Simmonds’ situation is one that’s familiar to clergy across the country. When a person is emotionally distressed and decides to seek counseling, research shows they are much more likely to talk to a faith leader than a psychologist or a psychiatrist. And often that faith leader finds himself untrained and unprepared to properly handle the weighty mental health issues he may be faced with. 

At the same time, governments are confronting a significant shortage of psychologists and other mental health professionals, particularly in rural areas. Thanks to a 2008 parity law, insurers are required to cover mental health on par with primary care services. But until the Affordable Care Act came along, that law was abysmally enforced. Now, more people are thinking about mental health issues in the same way they think about physical ailments, and as a result the federal Substance Abuse and Mental Health Services Administration (SAMHSA) has seen its budget increase over the past couple of years. The National Health Service Corps, which places health professionals in underserved areas, is set to expand its workforce by 60 percent in the coming years. Still, large swaths of rural residents simply don’t have access to proper mental health treatment. 

For some people, the solution to both of these situations is obvious: Train clergy to act as licensed mental health professionals. If there aren’t enough psychologists to go around -- and if most people are more comfortable talking to their pastor anyway -- why not tackle both issues at once? “Look, we’re never going to have enough mental health providers. We just won’t,” says Matthew Stanford, who has spent much of his career studying the intersection of faith and psychology, most recently at Baylor University. “We need to stop pretending that we’re going to get enough people with an expensive degree to move to a rural area and make no money just because they love people. If we know people are going to their pastor first when something is wrong, why wouldn’t we give the pastor tools to make the church a more inclusive environment?”

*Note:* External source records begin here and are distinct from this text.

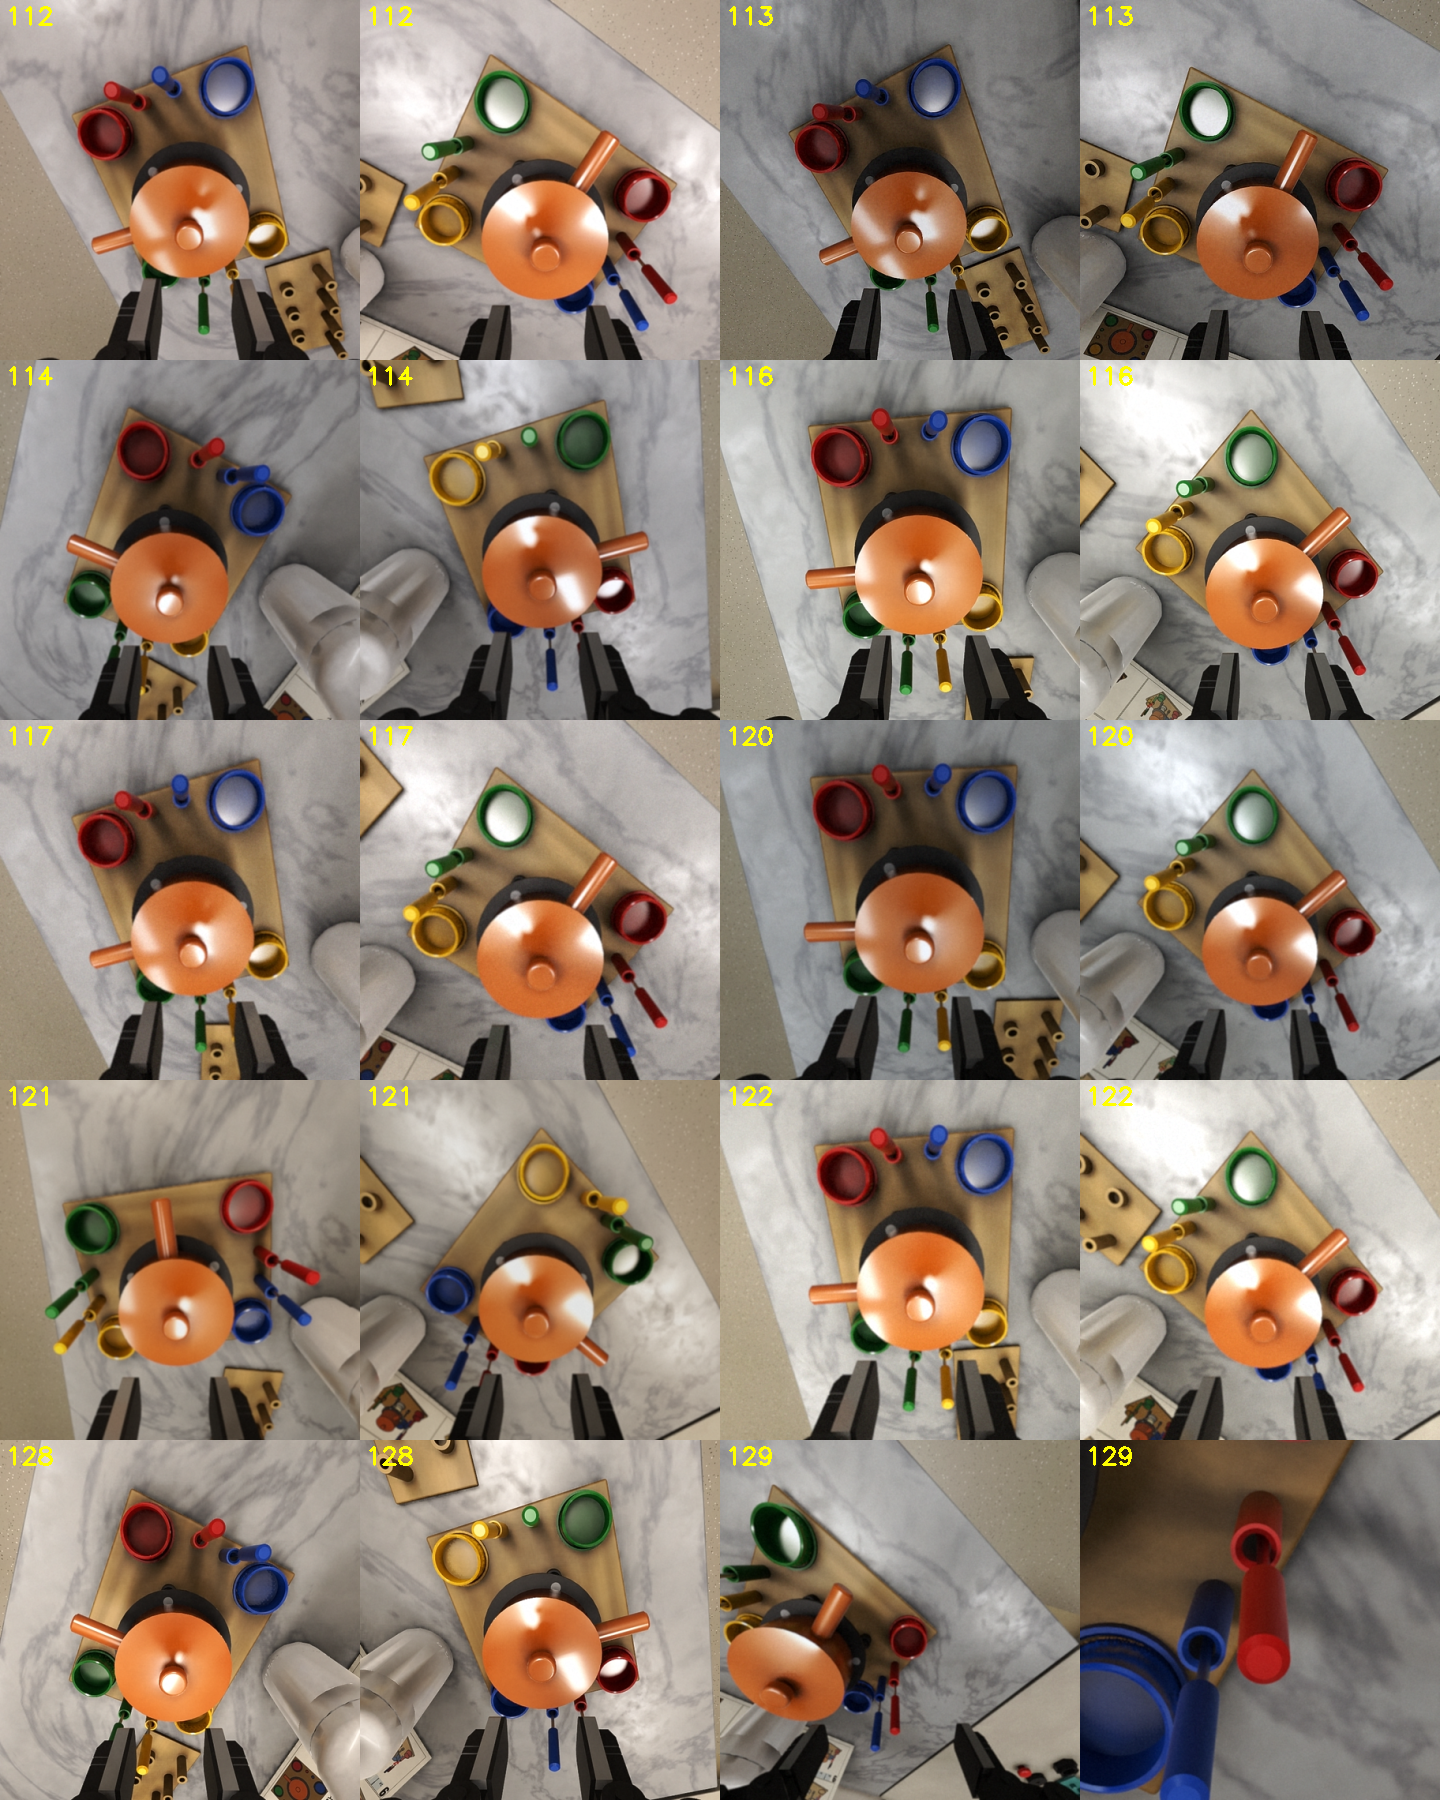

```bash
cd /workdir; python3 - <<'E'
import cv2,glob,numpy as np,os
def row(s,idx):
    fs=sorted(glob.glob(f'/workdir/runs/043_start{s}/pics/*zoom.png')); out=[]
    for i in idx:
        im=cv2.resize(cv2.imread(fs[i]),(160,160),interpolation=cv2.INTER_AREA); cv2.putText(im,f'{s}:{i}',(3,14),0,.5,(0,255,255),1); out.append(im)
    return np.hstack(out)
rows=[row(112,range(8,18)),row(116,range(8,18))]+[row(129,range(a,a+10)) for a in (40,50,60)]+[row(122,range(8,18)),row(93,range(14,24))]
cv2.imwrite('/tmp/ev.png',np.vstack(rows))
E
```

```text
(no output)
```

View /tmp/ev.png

Not everyone is comfortable with the thought of blurring the line between faith leaders and medical mental health professionals. Directing taxpayer Medicaid dollars to churches, synagogues and mosques is a controversial notion. There’s also an imminent question of how the push for mental health coverage would be affected by President-elect Donald Trump’s plan to repeal and replace the Affordable Care Act. 

But a growing contingent of officials and practitioners believes that leveraging people’s faith -- and their faith leaders -- will be a key component in ending the stigma around mental health and providing people with the treatment they need. When it comes to mental health care, their message seems fairly simple: Have a little faith.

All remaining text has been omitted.